I’ve been ruminating for a while on hacking this infrastructure to allow creative collaboration on materials other than code. What would it look like if the end product of a project weren’t a program or a web app but a book or a movie? How could you get people working on books and movies in the same way as people work on open-source software? And if you couldn’t, I mean if it just wouldn’t work, then why would that be? What is so different about the movie or book product that makes it incompatible with the git/github environment? Are there better environments, ie more suitable to traditional writing or film-making? Or is there a new kind of book/movie/story/whatever that is enabled by this sort of collaborative environment? Who else has done anything about this already? And my standard question at the start of all projects “Why is what I’m suggesting dangerously wrong and how are you going to stop me?”

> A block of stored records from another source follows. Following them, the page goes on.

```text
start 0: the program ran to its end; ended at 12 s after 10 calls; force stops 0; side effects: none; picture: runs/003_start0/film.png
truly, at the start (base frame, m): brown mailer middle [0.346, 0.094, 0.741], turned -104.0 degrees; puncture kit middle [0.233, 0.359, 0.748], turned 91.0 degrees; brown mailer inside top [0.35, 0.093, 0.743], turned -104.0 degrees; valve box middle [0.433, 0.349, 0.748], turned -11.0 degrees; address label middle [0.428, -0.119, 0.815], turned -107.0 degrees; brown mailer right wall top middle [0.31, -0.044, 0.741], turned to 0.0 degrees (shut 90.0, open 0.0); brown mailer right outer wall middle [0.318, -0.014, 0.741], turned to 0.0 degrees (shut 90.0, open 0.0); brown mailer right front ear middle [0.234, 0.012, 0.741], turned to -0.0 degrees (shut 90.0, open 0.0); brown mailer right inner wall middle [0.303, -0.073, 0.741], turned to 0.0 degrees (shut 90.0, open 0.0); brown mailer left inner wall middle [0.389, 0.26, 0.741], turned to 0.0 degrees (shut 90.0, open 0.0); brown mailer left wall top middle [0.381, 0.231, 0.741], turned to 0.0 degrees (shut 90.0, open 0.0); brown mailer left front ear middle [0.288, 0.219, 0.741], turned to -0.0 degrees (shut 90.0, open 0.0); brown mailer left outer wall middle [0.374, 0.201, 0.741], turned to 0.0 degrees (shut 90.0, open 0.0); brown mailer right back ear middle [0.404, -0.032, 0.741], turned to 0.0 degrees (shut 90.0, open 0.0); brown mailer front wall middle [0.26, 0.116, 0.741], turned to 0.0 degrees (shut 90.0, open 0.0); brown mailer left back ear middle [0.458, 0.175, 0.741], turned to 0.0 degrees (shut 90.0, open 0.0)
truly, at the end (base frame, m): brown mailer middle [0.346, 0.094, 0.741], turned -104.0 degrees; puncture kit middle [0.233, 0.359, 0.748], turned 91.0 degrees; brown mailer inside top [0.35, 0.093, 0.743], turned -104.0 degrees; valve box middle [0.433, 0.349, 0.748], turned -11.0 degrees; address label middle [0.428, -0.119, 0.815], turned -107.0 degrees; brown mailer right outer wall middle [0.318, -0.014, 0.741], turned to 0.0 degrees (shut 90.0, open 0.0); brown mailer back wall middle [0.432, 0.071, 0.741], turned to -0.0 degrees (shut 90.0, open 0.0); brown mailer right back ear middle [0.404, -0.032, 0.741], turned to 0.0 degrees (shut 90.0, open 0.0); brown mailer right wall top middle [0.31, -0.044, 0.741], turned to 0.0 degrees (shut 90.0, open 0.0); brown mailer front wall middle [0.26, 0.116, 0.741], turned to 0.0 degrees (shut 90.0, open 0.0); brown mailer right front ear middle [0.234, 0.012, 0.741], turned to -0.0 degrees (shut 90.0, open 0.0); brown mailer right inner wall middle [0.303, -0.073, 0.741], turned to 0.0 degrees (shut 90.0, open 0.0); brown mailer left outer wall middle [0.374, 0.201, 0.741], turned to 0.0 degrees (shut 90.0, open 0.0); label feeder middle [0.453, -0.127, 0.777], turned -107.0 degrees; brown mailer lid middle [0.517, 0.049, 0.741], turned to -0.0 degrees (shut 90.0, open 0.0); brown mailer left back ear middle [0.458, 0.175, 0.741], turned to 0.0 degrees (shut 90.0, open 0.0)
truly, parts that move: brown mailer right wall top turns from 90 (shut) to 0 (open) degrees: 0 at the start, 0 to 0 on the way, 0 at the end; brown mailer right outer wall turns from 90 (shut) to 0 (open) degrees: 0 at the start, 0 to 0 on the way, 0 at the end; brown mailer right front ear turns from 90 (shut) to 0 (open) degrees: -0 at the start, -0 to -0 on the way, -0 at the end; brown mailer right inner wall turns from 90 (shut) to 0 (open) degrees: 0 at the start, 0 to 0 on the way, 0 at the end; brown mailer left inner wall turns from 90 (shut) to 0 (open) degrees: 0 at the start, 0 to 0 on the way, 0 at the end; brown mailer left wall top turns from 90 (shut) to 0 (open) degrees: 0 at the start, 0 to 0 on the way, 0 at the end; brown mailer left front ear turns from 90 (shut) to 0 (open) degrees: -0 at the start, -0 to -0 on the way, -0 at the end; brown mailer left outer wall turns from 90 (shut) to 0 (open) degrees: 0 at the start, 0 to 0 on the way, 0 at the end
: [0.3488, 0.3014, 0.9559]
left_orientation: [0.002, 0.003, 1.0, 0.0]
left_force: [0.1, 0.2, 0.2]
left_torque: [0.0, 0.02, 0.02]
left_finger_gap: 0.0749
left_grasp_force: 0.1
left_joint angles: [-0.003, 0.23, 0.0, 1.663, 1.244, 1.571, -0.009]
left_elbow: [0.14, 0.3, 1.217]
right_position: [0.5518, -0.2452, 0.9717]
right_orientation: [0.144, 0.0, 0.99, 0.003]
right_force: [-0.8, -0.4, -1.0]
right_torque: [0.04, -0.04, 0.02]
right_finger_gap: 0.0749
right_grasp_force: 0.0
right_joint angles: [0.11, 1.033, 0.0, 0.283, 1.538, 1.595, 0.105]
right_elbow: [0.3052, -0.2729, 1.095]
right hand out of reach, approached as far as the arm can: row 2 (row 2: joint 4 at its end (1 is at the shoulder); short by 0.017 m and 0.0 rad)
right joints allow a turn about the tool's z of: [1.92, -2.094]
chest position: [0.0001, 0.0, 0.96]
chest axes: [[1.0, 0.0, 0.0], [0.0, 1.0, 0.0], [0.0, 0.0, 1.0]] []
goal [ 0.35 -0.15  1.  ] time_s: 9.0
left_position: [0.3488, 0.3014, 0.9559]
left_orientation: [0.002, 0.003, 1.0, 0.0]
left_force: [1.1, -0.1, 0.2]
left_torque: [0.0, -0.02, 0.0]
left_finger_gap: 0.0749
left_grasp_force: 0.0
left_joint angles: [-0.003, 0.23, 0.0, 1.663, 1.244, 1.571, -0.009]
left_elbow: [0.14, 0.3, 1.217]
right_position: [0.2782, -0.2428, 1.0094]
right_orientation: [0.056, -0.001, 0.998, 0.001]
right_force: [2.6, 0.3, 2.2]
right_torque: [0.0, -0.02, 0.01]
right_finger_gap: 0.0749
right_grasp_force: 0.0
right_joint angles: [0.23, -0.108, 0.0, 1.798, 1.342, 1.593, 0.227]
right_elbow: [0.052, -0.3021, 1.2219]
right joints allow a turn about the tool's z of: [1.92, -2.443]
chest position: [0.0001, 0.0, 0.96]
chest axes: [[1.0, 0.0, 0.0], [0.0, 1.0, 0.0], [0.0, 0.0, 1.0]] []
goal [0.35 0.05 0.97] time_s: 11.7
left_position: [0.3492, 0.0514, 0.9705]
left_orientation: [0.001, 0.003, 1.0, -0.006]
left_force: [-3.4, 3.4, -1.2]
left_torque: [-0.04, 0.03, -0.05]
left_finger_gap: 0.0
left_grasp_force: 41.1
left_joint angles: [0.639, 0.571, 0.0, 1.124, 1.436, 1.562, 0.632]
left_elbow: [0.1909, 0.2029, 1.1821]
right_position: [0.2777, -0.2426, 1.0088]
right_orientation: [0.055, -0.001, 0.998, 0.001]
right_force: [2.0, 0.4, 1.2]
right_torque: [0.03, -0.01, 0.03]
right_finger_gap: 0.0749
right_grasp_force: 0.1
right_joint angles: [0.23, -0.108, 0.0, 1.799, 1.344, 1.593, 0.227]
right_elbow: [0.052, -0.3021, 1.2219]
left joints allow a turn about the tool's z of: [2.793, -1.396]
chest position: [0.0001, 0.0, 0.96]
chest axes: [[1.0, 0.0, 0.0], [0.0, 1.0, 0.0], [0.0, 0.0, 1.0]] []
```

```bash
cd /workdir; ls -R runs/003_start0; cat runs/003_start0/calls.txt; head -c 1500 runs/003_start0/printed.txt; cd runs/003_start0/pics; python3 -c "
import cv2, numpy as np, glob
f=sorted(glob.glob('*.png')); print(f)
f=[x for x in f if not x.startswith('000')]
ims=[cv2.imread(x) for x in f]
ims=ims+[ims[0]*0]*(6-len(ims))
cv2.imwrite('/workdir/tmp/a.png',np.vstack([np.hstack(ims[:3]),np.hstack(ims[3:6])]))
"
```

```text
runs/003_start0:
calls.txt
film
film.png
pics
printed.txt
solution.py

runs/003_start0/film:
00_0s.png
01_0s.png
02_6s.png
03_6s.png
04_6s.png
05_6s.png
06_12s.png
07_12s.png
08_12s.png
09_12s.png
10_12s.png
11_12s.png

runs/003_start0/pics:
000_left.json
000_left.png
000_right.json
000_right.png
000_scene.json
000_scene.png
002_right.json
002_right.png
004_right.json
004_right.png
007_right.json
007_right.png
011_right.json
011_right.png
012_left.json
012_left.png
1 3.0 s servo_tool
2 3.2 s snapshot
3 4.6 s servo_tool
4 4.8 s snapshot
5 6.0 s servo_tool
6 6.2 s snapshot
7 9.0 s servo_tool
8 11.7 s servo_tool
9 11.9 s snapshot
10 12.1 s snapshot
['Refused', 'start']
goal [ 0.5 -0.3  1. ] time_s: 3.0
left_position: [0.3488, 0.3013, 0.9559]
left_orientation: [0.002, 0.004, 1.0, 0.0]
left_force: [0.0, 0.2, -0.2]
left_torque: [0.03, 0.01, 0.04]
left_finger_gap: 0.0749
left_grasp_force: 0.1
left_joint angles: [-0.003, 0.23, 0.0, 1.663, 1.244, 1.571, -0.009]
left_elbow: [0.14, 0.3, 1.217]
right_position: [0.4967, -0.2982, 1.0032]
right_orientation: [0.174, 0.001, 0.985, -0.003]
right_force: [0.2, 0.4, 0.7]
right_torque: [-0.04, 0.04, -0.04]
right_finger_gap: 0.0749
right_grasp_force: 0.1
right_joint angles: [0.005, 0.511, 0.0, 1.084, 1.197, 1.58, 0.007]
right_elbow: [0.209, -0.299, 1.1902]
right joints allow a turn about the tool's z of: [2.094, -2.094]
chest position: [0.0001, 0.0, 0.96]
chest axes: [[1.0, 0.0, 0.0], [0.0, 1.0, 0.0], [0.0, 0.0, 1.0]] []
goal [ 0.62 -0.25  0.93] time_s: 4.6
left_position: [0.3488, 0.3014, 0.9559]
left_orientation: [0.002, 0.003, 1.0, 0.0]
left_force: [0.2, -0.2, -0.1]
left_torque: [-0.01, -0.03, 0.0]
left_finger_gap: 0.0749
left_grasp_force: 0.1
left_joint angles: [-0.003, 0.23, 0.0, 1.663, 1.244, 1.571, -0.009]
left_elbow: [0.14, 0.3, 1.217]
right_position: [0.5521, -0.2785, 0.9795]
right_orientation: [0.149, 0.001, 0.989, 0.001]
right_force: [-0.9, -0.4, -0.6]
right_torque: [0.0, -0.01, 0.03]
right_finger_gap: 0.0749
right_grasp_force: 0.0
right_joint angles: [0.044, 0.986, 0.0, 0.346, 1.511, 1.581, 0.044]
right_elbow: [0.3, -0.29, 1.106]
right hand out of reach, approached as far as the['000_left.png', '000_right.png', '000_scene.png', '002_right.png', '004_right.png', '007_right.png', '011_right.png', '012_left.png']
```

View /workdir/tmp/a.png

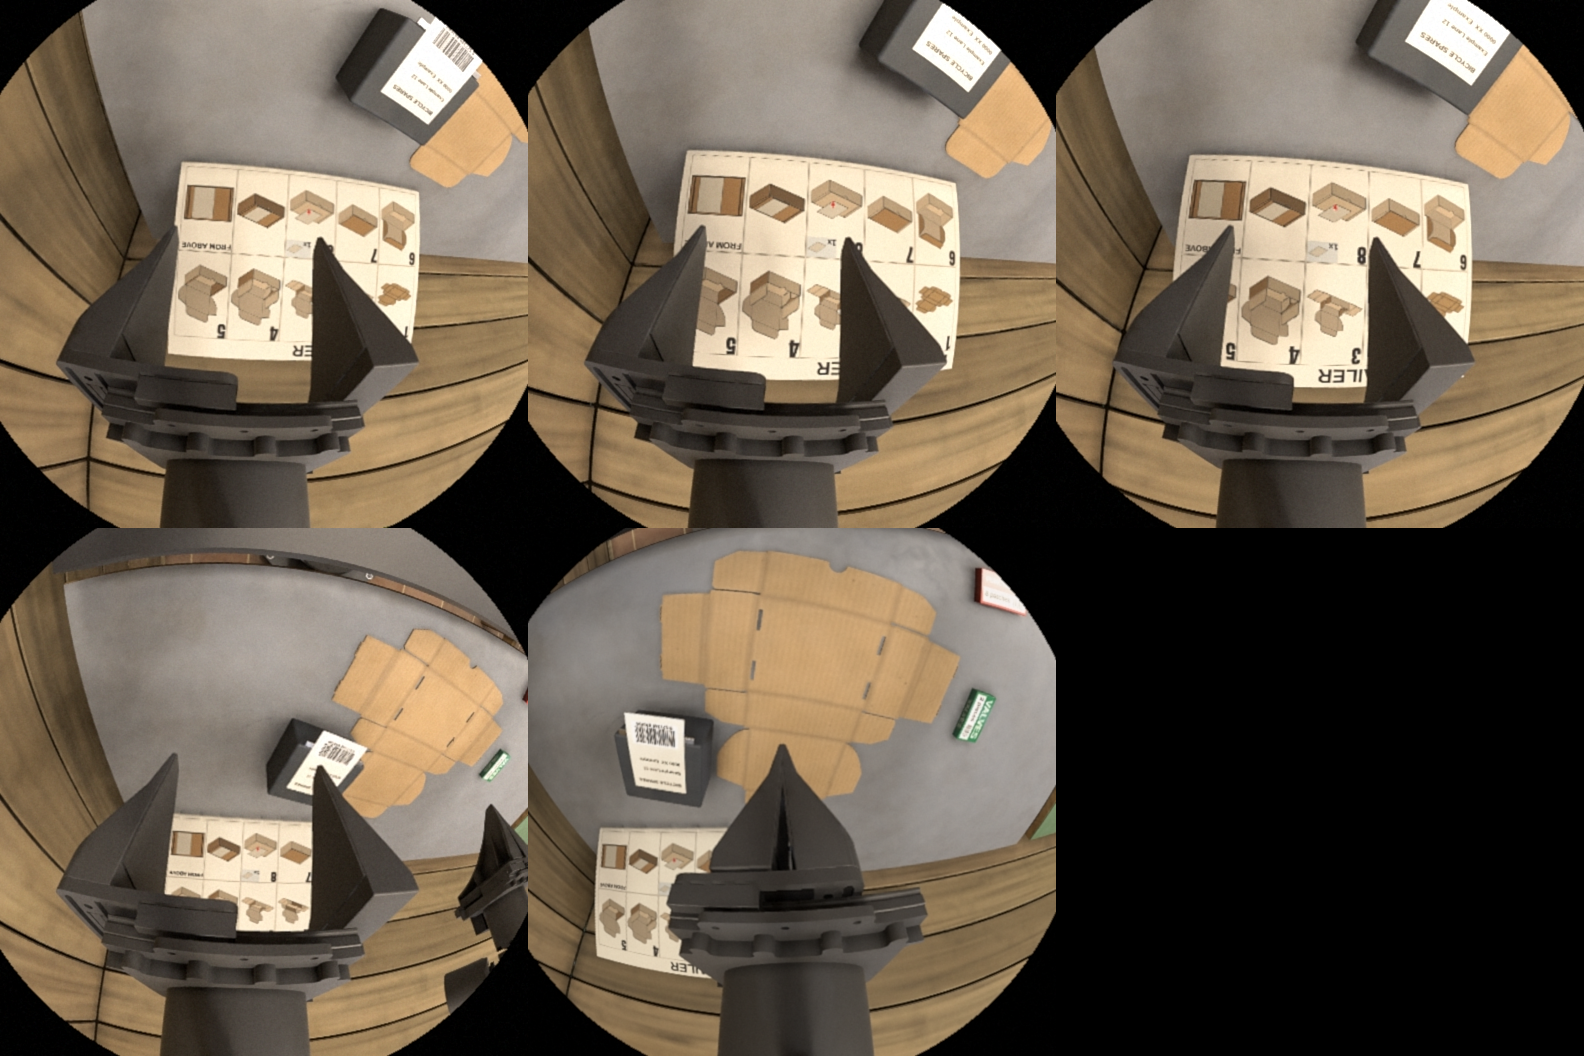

I’ve started working on a few projects to open these questions up. Two of them are my travels across the USA – Tuttle2Texas took place in March 2010 and consisted of a few Tuttlers travelling by rail from Boston to Austin and I then went on to Los Angeles. Please Look After This Englishman (PLATE) happened a year later and was me travelling through my online social network without much of a plan except to arrive in San Francisco on March 1st and leave from NYC on March 30th. Both projects were heavily blogged and tweeted, there are photos galore on Flickr and some bits of video that I shot. I wrote a summary of the first trip in daily instalments (I’ve had a go at doing it here too, but it doesn’t inspire me so much) and I made a one-man show out of the second trip and an e-book out of the blog. I probably have notes and artefacts from both trips hanging around in archive boxes or plastic bags in someone’s garage or something. I’m also starting a new project – Wood Lane with a series of video clips and some writing. This differs from the others in that it’s been conceived from the start as something that would live and evolve on github from the start.

I’m looking at what products I might make out of the material. You might look at that too – what could you do yourself or how could you help shape what I’m doing? People like products, packages, ways of bundling things together in ways that make them look like other things. But you might have an idea for something else.

These are the aspects of github that I think could be useful to us as potential collaborators (there may be more):

Issues

This, for me, is the place to discuss what’s wrong with the products so far. Anyone can raise an issue and anyone can act on them. You’ll see that on the PLATE repo I’ve raised a few issues as “enhancements” ie suggestions for the next version. Other issue labels are “bug”, “question” and “help wanted” I’d love you to raise issues.

Pull Requests

What does this mean in the context of a non-code-based project? I think it means you’ve come up with something that you think should be integrated into the core project. A pull request gives us an opportunity to discuss that and decide whether that’s something I want to do as the core artist or whether you should fork and create your own.

Fork

A fork might come up because we decide to as a result of a pull request, but you might also just want to use my material as a jumping off point for your own version. Or to incorporate some of the material into another project. I’d see that as a fork – it’s a way of keeping track of what derivative works there may be.

Wiki

I wrote a home wiki page for PLATE and then forgot about it! I suppose wiki pages could be anything – profiles of contributors, ideas for new ways of interpreting the material, just a collaborative writing space that’s directly linked to the code and the rest of the project, a project blog – all of these, you’re welcome to try new stuff!

Dive in and get involved

Don’t let ignorance of git or github (or of anything really) stand in your way. If you’re interested we can overcome all that. Let’s see if we can create something interesting together.

So yeah, if you have any questions, do comment here (wherever you find this), but I’d rather you dived in and made a wiki page or raised an issue on the appropriate repository!